Gigi Dall’Igna: Lobeshymnen für Marc Marquez – Sorge um Pecco Bagnaia
Nach dem Doppelerfolg von Marc Marquez in Aragon, fand Ducati-Corse-CEO Gigi Dall’Igna Worte der Bewunderung für den MotoGP-Champion. Pecco Bagnaia will er zu alter Leistungsfähigkeit verhelfen.
In Aragon stellte Champion Marc Marquez erneut unter Beweis, dass er auf der spanischen Rennstrecke nahezu unschlagbar ist. Der Ducati-Pilot siegte sowohl im Sprint als auch im Grand Prix, selbst seine Rivalen zogen den Hut vor seiner Leistung. Mit dem Doppelsieg holte MM93 in Aragon das Punktemaximum, in der Gesamtwertung liegt er vor den letzten neun Saisonevents nun auf Platz 2. Auf WM-Leader Jorge Martin (Aprilia) fehlen ihm nur noch 19 Punkte.
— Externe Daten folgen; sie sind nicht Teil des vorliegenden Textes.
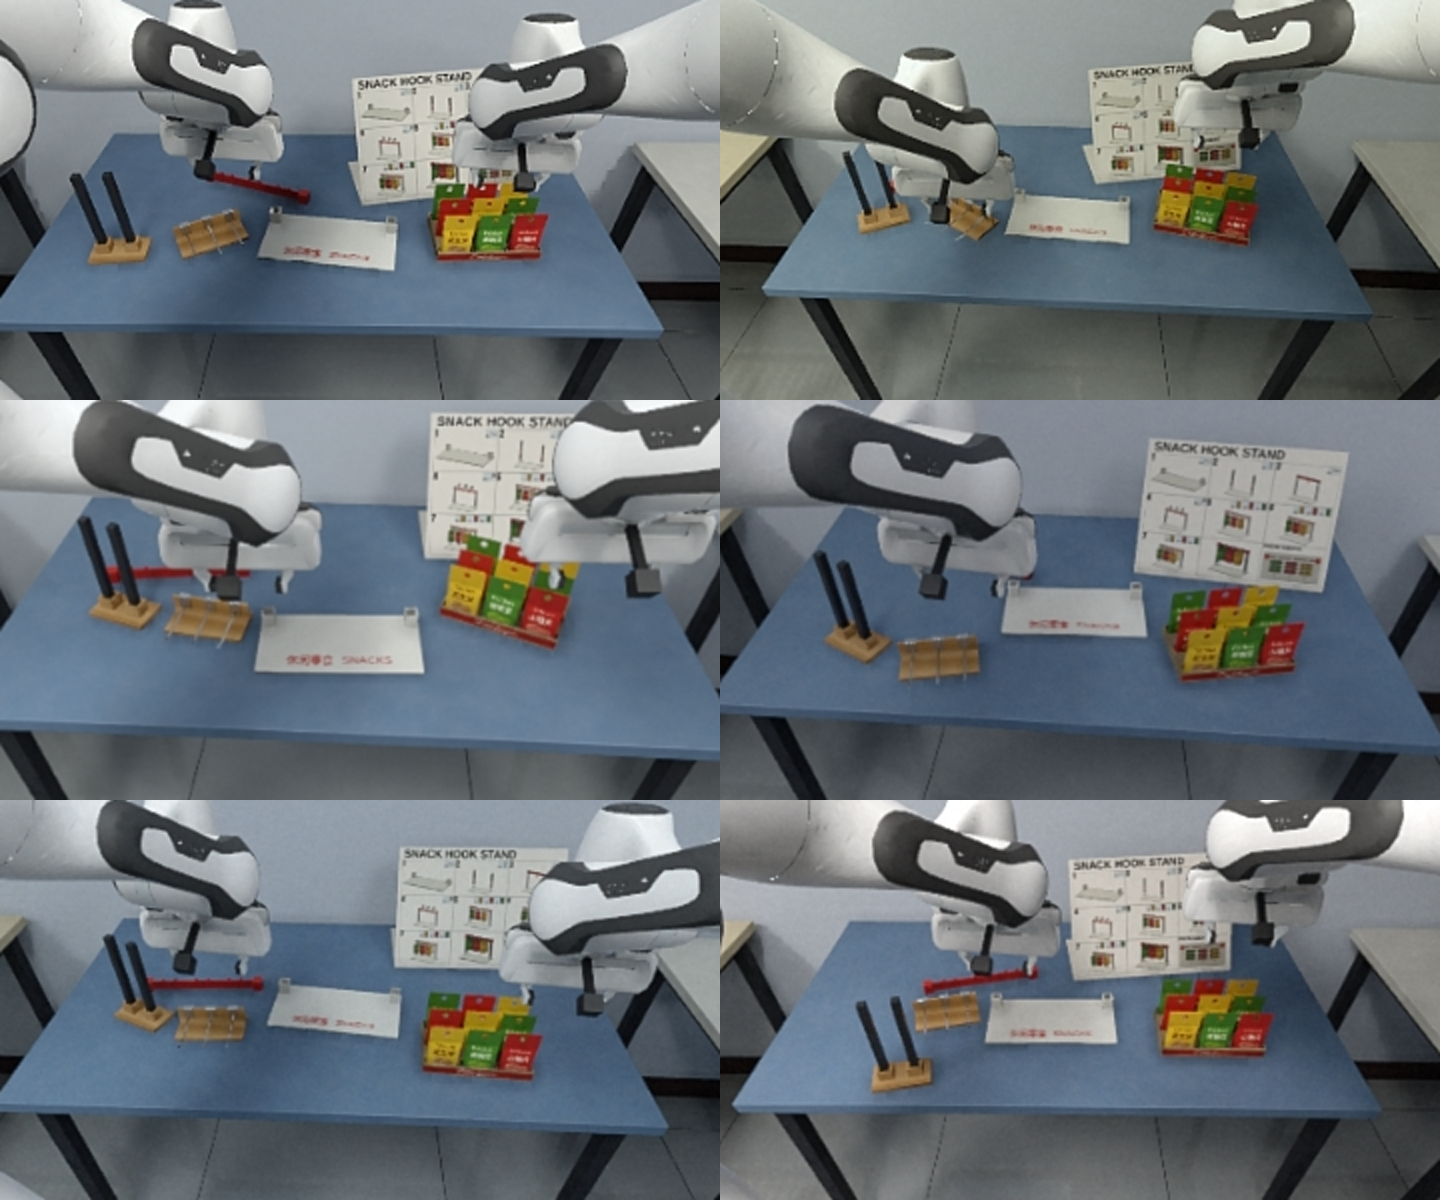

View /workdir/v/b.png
Dabei ist Marquez mit den Rängen 9 und 7 in Silverstone alles andere als gut in die zweite Saisonhälfte gestartet – in Aragon wendete sich das Blatt. «Nach unserem wenig überzeugenden Wochenende in Silverstone kehrt Marc mit einem Grand-Prix-Sieg zurück – seinem vierten in diesem Jahr. Und das an einem brillanten Wochenende, an dem er seinen 20. Sprint-Sieg, ein Allzeitrekord, sowie seinen 8. Sieg in der MotoGP auf dieser Strecke verbuchen konnte. Eine Strecke, die ihm wie angegossen passt, auf der sein Talent stets deutlich zum Vorschein kommt», schrieb Ducati-Corse-CEO Gigi Dall’Igna auf seinem LinkedIn-Account. «In einer entscheidenden Phase der Saison sicherte sich Marc alle 37 möglichen Punkte und zeigte damit, was für ein großartiger Champion er wirklich ist.»
«Abgesehen von den Statistiken nutzte er eine Chance, die unbedingt ergriffen werden musste», meinte Dall’Igna weiter. «Er dominierte beide Rennen in einem Umfeld, das schwieriger war, als es am Ende den Anschein hatte. Er legte ein Tempo vor, mit dem die anderen nicht mithalten konnten, und entschied selbst, wie er die Führung übernahm und wann er sich absetzen würde. Lasst uns diese Ergebnisse, die alles andere als garantiert waren und die uns in der Gesamtwertung wieder nach oben bringen, mit Freude feiern.»
Dall'Igna über Bagnaia: «Müssen diese Situation bereinigen»
Ducati-Lenovo-Teamkollege Pecco Bagnaia hingegen erlebte in Aragon seinen persönlichen Tiefpunkt. Im Sprint wurde der Italiener Elfter, im Grand Prix stürzte er in Runde 6 auf Platz 7 liegend. Er fand kein gutes Gefühl mit der Desmosedici – wie auch schon in Silverstone. «Was Pecco betrifft, so weiß ich, dass ich mich wiederhole: Wir müssen weiter zusammenarbeiten und uns gemeinsam dafür einsetzen, diese Situation zu bereinigen und ihn wieder zu der Leistungsfähigkeit bringen, die er verdient – zum Wohle aller, sowohl zu unserem als auch zu seinem», betonte Dall’Igna.
Vom 11. bis 13. September gastiert die MotoGP-WM in Misano. Auf der Strecke, die viel Grip bietet und die Bagnaia sehr gut kennt, sind die Vorzeichen gut, dass der zweifache MotoGP-Champion wieder in die Spur findet.